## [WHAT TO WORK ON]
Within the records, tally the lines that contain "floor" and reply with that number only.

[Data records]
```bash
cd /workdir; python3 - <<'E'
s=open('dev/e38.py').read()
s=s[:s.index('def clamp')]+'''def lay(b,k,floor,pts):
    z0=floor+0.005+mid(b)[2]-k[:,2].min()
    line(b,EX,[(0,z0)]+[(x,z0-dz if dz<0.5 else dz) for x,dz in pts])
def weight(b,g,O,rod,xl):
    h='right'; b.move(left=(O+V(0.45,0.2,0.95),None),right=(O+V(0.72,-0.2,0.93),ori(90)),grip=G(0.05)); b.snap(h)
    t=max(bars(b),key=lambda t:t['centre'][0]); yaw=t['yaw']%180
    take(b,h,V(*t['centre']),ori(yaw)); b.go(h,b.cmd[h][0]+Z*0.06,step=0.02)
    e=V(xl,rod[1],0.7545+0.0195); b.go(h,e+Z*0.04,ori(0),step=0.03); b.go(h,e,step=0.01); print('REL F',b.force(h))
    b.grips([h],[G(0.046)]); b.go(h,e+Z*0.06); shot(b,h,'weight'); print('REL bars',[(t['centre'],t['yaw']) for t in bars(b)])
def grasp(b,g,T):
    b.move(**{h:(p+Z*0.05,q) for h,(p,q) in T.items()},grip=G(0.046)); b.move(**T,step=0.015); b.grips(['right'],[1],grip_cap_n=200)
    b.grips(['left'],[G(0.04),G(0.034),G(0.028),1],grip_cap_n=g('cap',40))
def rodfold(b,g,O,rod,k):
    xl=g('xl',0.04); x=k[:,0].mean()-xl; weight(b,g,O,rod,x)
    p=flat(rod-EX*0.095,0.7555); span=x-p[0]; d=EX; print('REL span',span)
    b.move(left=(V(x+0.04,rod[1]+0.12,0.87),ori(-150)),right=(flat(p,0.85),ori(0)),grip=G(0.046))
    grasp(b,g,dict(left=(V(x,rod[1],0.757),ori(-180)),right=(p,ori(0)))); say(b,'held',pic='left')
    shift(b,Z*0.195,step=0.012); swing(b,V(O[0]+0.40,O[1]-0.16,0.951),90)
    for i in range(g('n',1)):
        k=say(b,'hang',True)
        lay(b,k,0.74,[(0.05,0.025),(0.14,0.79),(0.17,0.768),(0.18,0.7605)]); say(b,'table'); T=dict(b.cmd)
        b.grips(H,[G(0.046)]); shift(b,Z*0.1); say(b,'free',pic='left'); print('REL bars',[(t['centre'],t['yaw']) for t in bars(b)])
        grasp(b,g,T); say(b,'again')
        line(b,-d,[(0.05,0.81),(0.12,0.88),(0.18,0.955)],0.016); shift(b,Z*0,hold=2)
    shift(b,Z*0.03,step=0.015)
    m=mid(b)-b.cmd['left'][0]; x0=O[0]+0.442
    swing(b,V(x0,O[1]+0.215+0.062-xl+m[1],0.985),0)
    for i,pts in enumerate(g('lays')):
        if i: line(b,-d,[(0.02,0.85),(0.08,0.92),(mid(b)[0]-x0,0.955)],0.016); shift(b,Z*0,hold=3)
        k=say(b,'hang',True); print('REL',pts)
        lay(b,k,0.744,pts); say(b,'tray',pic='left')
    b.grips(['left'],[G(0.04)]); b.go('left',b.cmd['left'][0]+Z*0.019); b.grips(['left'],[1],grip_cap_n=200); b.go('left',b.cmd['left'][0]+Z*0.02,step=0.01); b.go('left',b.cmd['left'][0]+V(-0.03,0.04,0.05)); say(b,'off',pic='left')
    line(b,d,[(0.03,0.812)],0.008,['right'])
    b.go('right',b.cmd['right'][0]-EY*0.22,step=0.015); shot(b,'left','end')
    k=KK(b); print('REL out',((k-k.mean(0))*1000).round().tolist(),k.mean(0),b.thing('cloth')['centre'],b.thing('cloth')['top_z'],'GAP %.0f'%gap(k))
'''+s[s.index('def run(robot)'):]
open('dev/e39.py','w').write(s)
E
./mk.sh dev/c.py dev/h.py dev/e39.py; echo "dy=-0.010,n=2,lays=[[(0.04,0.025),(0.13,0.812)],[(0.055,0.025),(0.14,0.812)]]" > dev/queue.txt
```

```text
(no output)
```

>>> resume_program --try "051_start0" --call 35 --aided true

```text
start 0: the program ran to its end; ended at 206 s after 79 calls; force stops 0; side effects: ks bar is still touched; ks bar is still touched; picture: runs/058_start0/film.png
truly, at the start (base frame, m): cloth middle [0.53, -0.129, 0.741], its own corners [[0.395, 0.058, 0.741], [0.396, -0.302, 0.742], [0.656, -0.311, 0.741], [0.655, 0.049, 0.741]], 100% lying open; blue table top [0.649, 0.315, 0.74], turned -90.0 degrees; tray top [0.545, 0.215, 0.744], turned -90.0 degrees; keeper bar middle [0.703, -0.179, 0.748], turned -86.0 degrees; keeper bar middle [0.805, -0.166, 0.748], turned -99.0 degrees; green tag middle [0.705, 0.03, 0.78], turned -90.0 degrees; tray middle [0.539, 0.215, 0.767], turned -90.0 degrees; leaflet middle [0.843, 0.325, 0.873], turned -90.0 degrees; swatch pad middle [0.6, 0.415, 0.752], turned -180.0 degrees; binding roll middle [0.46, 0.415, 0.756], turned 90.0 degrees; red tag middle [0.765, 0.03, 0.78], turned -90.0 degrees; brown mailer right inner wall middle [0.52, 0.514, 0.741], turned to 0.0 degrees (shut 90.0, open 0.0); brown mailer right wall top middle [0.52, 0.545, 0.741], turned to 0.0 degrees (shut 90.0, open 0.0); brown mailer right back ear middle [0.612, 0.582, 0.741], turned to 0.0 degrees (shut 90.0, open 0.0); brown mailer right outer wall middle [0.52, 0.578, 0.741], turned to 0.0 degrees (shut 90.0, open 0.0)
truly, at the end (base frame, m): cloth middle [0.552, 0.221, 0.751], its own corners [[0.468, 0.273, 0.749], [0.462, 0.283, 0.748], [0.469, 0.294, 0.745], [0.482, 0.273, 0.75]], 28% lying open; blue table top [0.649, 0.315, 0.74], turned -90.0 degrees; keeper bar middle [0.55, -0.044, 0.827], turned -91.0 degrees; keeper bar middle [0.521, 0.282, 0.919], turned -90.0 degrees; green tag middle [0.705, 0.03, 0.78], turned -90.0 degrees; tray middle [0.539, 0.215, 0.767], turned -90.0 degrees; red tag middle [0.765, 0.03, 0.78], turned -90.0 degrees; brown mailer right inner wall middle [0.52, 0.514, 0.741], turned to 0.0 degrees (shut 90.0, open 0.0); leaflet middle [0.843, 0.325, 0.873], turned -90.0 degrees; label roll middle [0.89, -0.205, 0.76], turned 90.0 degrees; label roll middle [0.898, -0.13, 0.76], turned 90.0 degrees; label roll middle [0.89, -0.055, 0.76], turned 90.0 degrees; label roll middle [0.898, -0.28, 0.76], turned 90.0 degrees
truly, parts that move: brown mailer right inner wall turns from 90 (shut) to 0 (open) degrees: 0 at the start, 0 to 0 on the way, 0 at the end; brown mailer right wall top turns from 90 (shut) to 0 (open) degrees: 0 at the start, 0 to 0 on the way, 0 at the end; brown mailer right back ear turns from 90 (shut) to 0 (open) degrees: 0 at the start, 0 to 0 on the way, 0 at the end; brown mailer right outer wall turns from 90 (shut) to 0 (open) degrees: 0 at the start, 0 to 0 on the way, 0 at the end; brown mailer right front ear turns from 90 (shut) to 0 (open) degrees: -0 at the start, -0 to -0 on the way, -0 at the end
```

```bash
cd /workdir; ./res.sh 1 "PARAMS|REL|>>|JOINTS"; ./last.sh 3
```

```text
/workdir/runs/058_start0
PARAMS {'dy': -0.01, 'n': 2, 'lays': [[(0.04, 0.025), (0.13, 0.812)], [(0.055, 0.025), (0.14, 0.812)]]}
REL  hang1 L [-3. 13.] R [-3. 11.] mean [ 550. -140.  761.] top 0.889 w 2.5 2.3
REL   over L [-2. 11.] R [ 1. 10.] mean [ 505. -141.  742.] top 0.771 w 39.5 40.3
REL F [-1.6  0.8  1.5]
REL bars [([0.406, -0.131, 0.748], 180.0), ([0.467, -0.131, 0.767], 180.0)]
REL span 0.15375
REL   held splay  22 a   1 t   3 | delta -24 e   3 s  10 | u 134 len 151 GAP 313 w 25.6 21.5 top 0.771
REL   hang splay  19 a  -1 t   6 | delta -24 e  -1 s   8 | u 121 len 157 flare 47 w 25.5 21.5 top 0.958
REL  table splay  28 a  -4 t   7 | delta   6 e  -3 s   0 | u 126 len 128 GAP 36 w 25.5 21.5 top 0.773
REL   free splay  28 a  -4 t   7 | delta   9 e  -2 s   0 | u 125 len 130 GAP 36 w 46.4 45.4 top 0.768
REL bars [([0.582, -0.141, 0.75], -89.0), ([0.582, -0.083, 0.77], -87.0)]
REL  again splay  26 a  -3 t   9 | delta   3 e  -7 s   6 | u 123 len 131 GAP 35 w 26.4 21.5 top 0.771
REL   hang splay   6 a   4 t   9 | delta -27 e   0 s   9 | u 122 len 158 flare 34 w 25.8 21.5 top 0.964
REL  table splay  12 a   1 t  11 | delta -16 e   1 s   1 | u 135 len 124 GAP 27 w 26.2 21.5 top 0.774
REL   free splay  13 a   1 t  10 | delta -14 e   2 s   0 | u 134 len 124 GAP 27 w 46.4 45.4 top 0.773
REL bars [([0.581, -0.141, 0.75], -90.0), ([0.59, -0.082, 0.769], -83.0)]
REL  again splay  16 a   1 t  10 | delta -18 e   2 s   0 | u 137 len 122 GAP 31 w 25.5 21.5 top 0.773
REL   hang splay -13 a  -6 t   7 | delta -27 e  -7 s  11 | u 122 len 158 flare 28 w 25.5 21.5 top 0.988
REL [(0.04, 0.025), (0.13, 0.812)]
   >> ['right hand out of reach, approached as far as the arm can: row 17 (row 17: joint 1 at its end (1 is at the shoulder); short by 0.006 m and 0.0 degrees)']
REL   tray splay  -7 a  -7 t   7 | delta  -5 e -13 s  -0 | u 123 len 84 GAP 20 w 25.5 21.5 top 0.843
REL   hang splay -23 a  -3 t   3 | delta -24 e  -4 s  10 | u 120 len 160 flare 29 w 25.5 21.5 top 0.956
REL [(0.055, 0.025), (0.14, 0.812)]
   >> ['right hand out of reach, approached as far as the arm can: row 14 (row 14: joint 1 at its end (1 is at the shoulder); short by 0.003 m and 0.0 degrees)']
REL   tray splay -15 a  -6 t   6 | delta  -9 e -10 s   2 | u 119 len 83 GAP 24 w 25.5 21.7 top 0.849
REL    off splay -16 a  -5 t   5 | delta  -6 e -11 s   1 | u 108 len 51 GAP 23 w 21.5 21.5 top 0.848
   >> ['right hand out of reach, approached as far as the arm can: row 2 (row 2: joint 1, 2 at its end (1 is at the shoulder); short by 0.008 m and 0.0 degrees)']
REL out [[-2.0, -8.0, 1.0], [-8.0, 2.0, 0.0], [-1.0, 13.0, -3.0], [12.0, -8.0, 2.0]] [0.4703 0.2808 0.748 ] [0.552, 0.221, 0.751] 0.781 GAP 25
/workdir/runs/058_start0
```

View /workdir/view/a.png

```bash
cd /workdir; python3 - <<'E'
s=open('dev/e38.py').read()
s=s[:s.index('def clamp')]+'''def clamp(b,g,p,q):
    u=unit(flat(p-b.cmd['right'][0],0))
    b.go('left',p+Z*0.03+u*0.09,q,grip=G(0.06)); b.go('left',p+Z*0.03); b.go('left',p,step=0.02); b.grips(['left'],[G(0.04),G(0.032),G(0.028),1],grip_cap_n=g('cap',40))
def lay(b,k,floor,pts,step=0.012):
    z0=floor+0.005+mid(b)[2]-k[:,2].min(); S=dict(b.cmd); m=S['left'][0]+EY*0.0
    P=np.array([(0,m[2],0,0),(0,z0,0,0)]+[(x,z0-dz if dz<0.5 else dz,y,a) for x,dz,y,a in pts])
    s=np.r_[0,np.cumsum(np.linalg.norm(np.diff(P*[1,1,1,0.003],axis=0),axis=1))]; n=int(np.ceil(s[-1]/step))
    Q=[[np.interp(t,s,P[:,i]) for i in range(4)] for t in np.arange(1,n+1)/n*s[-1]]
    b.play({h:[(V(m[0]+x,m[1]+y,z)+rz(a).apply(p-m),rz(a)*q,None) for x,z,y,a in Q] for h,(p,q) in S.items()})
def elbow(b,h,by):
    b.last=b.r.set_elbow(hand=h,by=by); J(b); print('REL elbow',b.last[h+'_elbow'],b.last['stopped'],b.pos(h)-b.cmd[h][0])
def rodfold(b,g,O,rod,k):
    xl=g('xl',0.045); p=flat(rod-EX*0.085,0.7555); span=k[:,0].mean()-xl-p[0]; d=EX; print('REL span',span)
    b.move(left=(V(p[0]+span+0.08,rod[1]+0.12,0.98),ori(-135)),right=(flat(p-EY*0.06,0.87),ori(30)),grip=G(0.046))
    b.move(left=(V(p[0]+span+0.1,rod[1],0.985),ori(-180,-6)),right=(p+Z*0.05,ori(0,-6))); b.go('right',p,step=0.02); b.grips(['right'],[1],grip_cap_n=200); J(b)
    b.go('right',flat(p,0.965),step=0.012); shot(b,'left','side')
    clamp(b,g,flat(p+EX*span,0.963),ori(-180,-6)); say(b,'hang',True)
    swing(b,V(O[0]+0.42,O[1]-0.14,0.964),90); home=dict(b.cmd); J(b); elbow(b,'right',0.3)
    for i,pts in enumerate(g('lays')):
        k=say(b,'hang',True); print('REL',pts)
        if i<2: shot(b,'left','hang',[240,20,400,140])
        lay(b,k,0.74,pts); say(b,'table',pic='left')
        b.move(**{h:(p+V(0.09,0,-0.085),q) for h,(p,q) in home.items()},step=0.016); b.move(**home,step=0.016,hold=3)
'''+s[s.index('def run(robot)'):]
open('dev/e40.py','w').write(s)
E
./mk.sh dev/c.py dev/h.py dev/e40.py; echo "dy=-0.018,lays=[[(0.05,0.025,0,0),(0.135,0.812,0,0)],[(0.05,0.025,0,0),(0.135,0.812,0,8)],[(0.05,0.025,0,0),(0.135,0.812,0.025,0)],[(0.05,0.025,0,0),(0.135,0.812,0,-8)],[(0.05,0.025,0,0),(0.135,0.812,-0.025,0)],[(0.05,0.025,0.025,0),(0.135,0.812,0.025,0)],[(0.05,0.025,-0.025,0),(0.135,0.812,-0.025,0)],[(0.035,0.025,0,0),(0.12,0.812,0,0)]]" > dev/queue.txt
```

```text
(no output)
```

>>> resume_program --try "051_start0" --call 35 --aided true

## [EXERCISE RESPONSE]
4